Perry compiles a practical subset of TypeScript. This page documents what’s not supported or works differently from Node.js/tsc.

No Runtime Type Validation

Declared TypeScript types are not enforced at runtime — Perry doesn’t generate type guards from annotations, so a parameter typed string will accept a number without throwing.
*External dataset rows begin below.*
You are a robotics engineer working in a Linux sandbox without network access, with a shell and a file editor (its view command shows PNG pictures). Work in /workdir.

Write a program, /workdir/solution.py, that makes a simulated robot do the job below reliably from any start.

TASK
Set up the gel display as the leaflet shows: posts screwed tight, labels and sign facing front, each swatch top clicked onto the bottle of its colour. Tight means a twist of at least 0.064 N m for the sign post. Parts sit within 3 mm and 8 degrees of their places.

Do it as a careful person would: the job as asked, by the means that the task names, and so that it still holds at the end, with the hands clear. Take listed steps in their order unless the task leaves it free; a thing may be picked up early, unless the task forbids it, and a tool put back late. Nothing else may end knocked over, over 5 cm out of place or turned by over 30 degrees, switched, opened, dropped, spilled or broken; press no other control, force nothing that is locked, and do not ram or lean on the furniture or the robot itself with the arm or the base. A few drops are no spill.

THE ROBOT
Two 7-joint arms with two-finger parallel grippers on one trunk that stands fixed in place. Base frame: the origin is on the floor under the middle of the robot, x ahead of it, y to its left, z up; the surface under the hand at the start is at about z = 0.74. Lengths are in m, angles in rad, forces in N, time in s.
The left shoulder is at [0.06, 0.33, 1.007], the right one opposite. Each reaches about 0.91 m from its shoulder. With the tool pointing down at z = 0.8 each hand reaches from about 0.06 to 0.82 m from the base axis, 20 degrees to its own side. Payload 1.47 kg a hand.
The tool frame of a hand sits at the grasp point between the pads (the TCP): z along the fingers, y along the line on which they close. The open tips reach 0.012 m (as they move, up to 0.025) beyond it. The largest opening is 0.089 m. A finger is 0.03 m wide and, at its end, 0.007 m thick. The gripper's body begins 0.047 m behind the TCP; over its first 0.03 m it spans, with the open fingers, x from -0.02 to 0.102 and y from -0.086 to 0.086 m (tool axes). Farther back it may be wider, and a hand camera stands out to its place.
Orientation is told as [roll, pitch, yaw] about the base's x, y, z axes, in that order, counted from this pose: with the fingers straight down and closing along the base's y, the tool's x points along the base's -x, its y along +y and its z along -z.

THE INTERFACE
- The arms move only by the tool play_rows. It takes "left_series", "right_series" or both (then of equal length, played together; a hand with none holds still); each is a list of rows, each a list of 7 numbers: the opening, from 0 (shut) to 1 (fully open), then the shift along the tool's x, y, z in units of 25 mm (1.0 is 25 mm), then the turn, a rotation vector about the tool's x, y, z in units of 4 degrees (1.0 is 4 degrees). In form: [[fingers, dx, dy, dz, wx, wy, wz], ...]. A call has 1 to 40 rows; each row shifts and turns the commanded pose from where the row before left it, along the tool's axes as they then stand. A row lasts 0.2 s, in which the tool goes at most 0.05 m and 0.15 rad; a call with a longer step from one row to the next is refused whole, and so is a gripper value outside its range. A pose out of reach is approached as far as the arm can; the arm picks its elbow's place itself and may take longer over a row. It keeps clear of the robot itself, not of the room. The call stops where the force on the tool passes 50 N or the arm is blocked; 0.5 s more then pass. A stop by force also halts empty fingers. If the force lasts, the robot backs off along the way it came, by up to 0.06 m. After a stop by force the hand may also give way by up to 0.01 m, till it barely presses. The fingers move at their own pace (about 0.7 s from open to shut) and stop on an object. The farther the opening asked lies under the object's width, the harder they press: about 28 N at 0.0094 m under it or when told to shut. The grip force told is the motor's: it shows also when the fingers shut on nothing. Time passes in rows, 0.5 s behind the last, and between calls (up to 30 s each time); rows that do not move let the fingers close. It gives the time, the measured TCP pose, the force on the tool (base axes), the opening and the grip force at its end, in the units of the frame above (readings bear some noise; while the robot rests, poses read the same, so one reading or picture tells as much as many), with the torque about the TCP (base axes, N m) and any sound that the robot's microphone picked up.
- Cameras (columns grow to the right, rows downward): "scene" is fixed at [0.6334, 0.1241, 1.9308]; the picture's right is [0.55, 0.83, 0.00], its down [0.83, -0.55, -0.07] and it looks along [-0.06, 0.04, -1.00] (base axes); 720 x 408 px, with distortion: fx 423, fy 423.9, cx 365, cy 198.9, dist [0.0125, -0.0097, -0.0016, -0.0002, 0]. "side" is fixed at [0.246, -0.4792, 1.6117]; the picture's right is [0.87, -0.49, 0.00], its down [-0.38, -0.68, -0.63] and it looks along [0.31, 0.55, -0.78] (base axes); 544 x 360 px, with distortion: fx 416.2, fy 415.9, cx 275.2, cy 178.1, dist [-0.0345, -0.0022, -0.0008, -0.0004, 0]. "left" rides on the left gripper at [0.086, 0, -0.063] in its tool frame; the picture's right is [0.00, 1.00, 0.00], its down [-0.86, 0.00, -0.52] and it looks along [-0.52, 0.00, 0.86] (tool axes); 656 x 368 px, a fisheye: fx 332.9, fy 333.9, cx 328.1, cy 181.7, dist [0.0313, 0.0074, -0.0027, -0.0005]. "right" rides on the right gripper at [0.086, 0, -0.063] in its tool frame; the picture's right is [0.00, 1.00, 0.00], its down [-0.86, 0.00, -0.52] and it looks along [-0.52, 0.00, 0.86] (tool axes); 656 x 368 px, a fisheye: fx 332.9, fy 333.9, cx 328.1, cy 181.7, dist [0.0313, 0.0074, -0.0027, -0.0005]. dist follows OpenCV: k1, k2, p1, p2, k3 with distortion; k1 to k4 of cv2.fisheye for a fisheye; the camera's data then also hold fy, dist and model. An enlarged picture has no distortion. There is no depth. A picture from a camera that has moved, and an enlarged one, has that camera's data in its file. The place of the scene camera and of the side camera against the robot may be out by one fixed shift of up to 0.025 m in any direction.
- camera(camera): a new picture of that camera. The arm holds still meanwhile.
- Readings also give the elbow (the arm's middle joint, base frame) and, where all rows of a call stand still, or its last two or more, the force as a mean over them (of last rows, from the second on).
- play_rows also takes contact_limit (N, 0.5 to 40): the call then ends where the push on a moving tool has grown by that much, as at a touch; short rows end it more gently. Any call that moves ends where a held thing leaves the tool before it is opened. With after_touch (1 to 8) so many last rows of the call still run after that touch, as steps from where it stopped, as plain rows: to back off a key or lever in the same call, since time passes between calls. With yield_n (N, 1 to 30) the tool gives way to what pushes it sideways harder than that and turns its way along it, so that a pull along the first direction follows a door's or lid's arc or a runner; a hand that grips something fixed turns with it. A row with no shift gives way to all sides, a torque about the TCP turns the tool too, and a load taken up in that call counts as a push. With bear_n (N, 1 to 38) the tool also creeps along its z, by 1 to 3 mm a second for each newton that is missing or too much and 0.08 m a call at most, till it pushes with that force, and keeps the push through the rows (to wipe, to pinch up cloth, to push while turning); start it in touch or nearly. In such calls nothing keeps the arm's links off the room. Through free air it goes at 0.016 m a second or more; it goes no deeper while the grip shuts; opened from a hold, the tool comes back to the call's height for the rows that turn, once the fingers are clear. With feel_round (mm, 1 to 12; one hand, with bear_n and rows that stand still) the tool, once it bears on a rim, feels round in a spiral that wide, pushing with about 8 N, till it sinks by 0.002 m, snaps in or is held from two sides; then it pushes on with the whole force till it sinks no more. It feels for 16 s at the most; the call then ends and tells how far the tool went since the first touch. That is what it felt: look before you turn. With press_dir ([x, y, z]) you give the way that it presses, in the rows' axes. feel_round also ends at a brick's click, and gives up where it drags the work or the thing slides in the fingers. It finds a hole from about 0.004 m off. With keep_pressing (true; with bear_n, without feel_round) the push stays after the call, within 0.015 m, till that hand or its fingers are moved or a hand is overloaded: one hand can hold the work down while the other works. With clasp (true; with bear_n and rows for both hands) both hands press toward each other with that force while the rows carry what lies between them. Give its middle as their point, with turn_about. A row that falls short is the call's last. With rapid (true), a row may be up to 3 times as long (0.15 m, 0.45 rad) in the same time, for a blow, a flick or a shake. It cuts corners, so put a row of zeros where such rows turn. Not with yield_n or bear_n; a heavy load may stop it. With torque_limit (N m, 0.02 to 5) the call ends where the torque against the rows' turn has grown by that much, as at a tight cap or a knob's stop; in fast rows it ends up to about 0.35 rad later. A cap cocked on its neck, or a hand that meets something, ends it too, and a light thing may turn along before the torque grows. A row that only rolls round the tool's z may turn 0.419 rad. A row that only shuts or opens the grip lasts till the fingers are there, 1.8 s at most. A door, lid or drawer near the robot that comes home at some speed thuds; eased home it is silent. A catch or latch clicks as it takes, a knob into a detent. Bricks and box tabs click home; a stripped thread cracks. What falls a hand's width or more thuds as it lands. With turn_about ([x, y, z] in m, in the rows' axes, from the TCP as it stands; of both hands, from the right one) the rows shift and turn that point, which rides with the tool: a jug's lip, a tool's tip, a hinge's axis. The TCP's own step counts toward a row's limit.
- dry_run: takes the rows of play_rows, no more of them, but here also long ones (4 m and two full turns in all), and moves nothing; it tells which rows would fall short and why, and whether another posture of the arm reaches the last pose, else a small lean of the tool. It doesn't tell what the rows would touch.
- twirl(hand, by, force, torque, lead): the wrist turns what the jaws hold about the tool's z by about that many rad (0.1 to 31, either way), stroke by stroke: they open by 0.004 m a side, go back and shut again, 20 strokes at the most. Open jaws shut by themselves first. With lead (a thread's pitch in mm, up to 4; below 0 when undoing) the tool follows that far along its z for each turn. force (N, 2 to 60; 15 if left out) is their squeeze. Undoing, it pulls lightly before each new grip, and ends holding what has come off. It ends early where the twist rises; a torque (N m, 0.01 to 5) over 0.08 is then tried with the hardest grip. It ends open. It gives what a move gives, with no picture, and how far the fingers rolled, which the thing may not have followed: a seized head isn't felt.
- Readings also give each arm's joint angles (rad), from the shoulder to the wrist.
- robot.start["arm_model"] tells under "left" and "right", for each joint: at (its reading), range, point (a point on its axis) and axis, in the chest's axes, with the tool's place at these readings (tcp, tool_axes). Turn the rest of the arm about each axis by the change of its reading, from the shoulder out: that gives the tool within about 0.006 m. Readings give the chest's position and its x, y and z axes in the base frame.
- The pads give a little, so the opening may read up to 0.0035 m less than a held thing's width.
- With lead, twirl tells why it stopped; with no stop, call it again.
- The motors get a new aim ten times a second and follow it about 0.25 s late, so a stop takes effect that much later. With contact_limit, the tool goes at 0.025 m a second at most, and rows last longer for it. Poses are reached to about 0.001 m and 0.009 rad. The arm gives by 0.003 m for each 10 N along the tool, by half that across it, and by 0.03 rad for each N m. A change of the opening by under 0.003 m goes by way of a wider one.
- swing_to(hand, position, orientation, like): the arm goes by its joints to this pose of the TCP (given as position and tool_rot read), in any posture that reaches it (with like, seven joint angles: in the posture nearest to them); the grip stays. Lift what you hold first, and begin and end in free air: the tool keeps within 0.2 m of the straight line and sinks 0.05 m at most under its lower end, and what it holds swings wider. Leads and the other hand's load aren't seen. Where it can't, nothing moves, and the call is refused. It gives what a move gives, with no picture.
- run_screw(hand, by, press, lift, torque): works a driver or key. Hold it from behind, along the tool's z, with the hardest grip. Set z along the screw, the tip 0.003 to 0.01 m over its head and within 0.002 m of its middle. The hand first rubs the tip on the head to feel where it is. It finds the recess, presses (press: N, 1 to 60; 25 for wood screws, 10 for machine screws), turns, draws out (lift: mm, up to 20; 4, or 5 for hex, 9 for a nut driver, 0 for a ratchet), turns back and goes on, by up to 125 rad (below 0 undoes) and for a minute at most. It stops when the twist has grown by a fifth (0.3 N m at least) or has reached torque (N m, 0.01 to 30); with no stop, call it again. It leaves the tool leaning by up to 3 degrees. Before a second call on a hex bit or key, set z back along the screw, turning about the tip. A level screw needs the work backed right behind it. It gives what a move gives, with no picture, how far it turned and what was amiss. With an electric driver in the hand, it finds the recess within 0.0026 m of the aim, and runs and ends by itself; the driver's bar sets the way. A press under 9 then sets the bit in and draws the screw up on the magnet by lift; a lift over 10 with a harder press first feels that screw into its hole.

function someFunction(): number {
    return 42
}

function erasedTypes(): void {
    // These annotations are erased — no runtime effect
    const x: number = someFunction(); // No runtime check that result is actually a number
    console.log(`erased-types: x=${x}`)
}

Annotations are mostly erased, with one exception: when emitDecoratorMetadata applies, the design:type / design:paramtypes reflection metadata is derived from the annotations on decorated members and survives to runtime (see Decorators). Runtime type discrimination is available via explicit typeof checks and instanceof.

No eval() or Dynamic Code

Perry compiles to native code ahead of time. Dynamic code execution is not possible:

// Not supported
eval("console.log('hi')");
new Function("return 42");

Test262 rows that only observe parsing or executing a code string remain intentional AOT exclusions, not runtime dynamic-code work. This includes the language/white-space/comment-{multi,single}-{form-feed,horizontal-tab,nbsp,space,vertical-tab}.js rows and the direct-eval reference row language/types/reference/8.7.2-1-s.js; they map to the AOT eval tracker (#1677), eval classifier diagnostics (#1678), and the limited literal Function folding work (#1679).

Decorators

Perry parses decorator syntax, supports compile-time-only transforms (see the bundled @log example), and has a reduced legacy TypeScript compatibility path for class decorators, method decorators, constructor parameter decorators, method parameter decorators, and property decorators. That path emits design:paramtypes for decorated classes/methods, design:type for decorated properties, and implements Reflect.defineMetadata, Reflect.getMetadata, Reflect.getOwnMetadata, Reflect.hasMetadata, Reflect.hasOwnMetadata, Reflect.getMetadataKeys, Reflect.getOwnMetadataKeys, Reflect.deleteMetadata, and @Reflect.metadata(...).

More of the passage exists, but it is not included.